In April, Bainimarama raised the stakes considerably by abrogating the constitution, sacking the judiciary, imposing censorship on the media, replacing the Reserve Bank head and declaring that no election would be held until September 2014.

Justice delayed, justice denied.

Democracy delayed that long, democracy also denied.

The army has taken on Fiji's other core institutions, including the chiefs and the Methodist Church - which have formerly championed the ethnic Fijian cause - and effectively silenced them, too. Since April, Fiji has been suspended from the Pacific Islands Forum and since last week from the Commonwealth. Its foreign reserves have slumped, in part because of its "coup culture", says ratings agency Moody's, which like its competitor Standard & Poor's has downgraded Fiji this year.

The measure that has been most effective, though, hitting Fiji's elite hardest, has been the ban on entry to Australia or New Zealand by people in senior government positions or boards - and their families.

This underlines the importance to Fiji of those two "great powers" of the region. It also provides people who view the military regime with distaste, with an excellent excuse not to accept invitations to serve it.

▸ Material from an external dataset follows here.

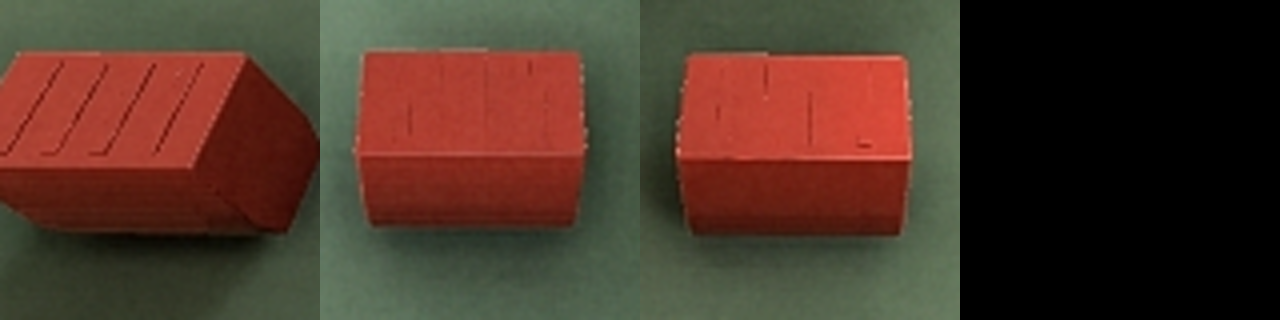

Is China seizing the chance of rushing in to the resulting vacuum? Wang Yongqiu, the head of Pacific relations at China's Foreign Ministry, formerly posted to Suva and Canberra, told The Australian during the recent Pacific Islands Forum summit in Cairns: "While we are conducting interactions with Fiji, we have tried to persuade it to conduct friendly relations with its neighbouring countries, but its future is decided by its own people and its own government."

Carefully calibrated words. China naturally wants to increase its influence, but not at the cost of utterly alienating Australia even at this awkward time between Beijing and Canberra. It has learned from the global response to its earlier embrace of outcast regimes in Africa.

Fortunately, we have in James Batley, our high commissioner in Suva, Australia's top Pacific diplomat.

But within Australia, many Pacific-watchers worry that Canberra's strategy of isolating the Suva regime is counter-productive because it leaves no room for incentives for the military to do the right thing...........

...... The inflexible Suva regime has given little cause to believe that it is truly capable of serving people, as opposed to ordering them about. It is a military regime of a different order entirely, in its ubiquity, from that imposed by Rabuka. It has deployed ill-equipped military officers to run almost every area of public life.

Jon Fraenkel, a Fiji expert and former resident, now at the Australian National University, said recently that Bainimarama "has cast himself in the role of a modern-day Robespierre seeking to transcend the parochial divisions of the ancient regime, or as a born-again Kemal Ataturk intent on building a modern secular order.

"More usually, 'coups to end all coups' that aim to transcend communal divisions have ended in forms of dictatorship. The idea of the army that stands above the fray finds little historical support, especially when the military itself reflects communal divisions - as in Fiji where it remains 99per cent indigenous," Fraenkel says.

Should Australia be "imposing" democracy on such a country - especially when it does not push China, for instance, to become democratic?

This is where the politics, the "art of the possible", comes in to play. Compared with China, Fiji has been a democracy, however flawed. It has now gone backwards. And it is hurting, economically and socially. It is hard to see the status quo surviving another five years, as planned.

If the military regime were simply to be invited back into the fold in the meantime, the message, the precedent, would be clear.

You can seize power, defy the world, and win.

If, of course, you have the weapons - and personnel trained, hardened and rewarded through UN international operations.